Taken together, the unitary transformations of the codes for each corner and face control which axis the cube rotates about whenever a unitary quaternion is multiplied by another.

Each quaternion in a multiplication cycle is turned into its polar opposite in three multiplication steps. The cycles rotate in one direction (order yellow, blue, green) if the quaternions are multiplied sequentially by +j, +i and +k and in the opposite direction (order blue, yellow, green) if they are multiplied sequentially by -i, -j and -k. Each multiplication step corresponds with a rotation about an axis defined by opposed corners of a cube, which corners are identified by +  +  + and –  –  – triplets that define XOR and XNOR truth tables.


In a chiralkine exchange, the positions of members of the exchange cycle through six states, two of which function as the poles. The creation, exchange and redemption of units under a contract correspond with rotation about corners, transferring ownership of a good or service in steps, while the coupled exchange of units corresponds with a 180 degree rotation about the poles, transfers ownership of a good or service in one step.
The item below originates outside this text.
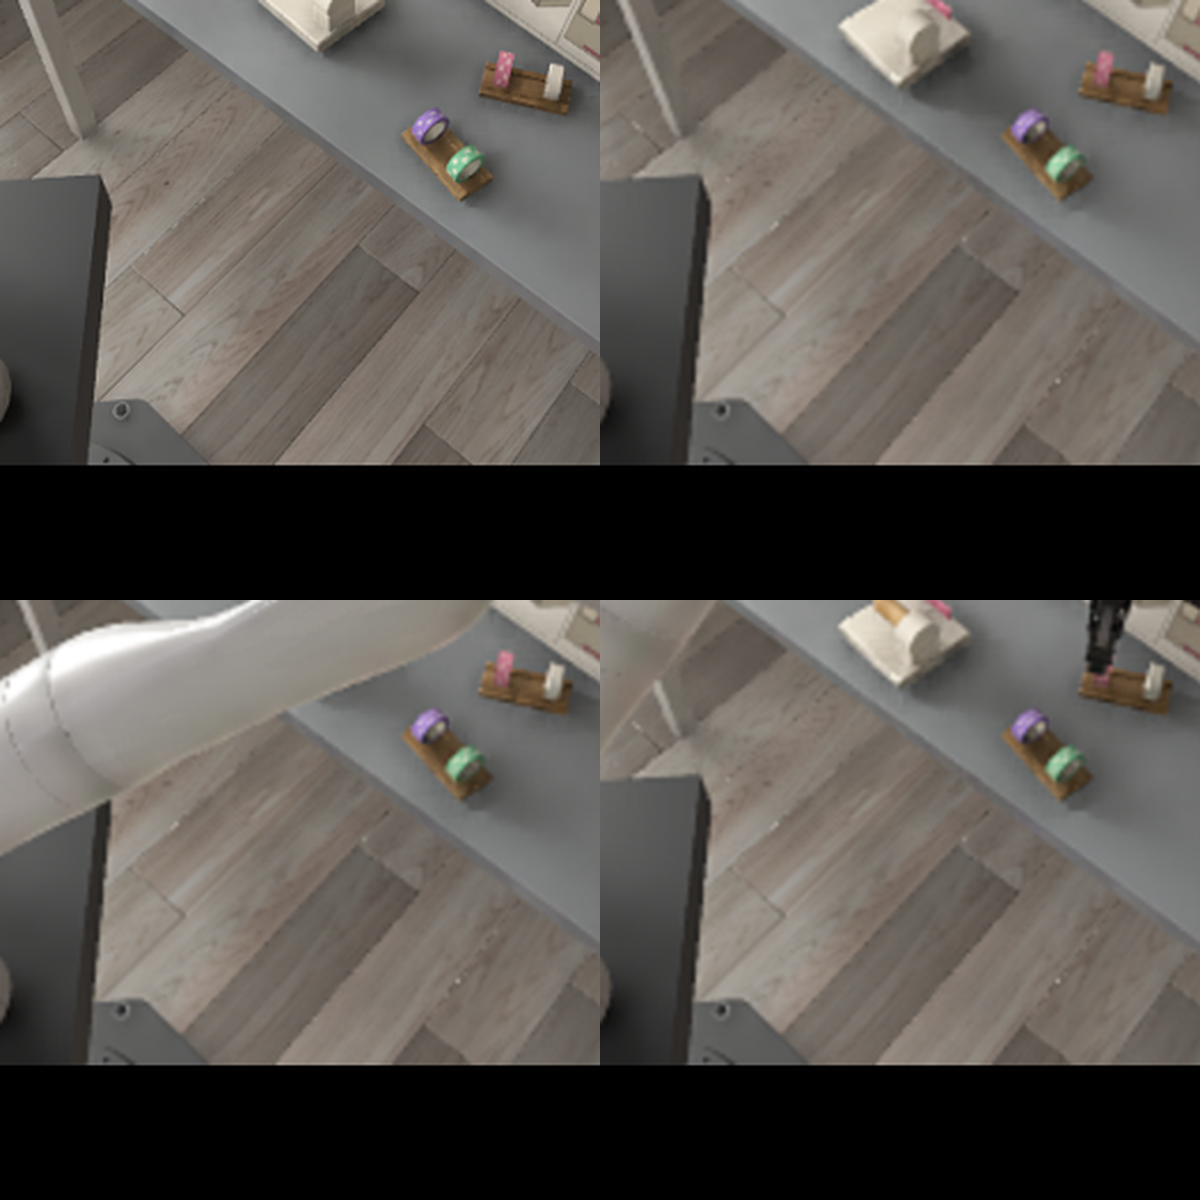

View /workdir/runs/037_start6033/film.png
The significance of the maths appears to be this.

In conventional maths, 0 = -1 + 1. We use three numbers: 0, +1 and -1. We take 0 to be an absolute (nothing). +1 and -1 mutually negate.

What has been found is a very simple, relativistic number system. In this number system + and – are opposites defined relative to one another. They do not mutually negate. Their order matters. They exchange with one another in order according to clear rules, and each time they do so a complementary exchange takes place in a mirror opposite configuration. These rules operate at all scales, from sub-atomic particles to spiral galaxies. It is a chiral accounting system.

At a neuronal level, you can think of information being encoded in ordered combinations of neurons firing (+) and neurons not firing (-). The encoding is chiral, just like information is encoded in the genetic code.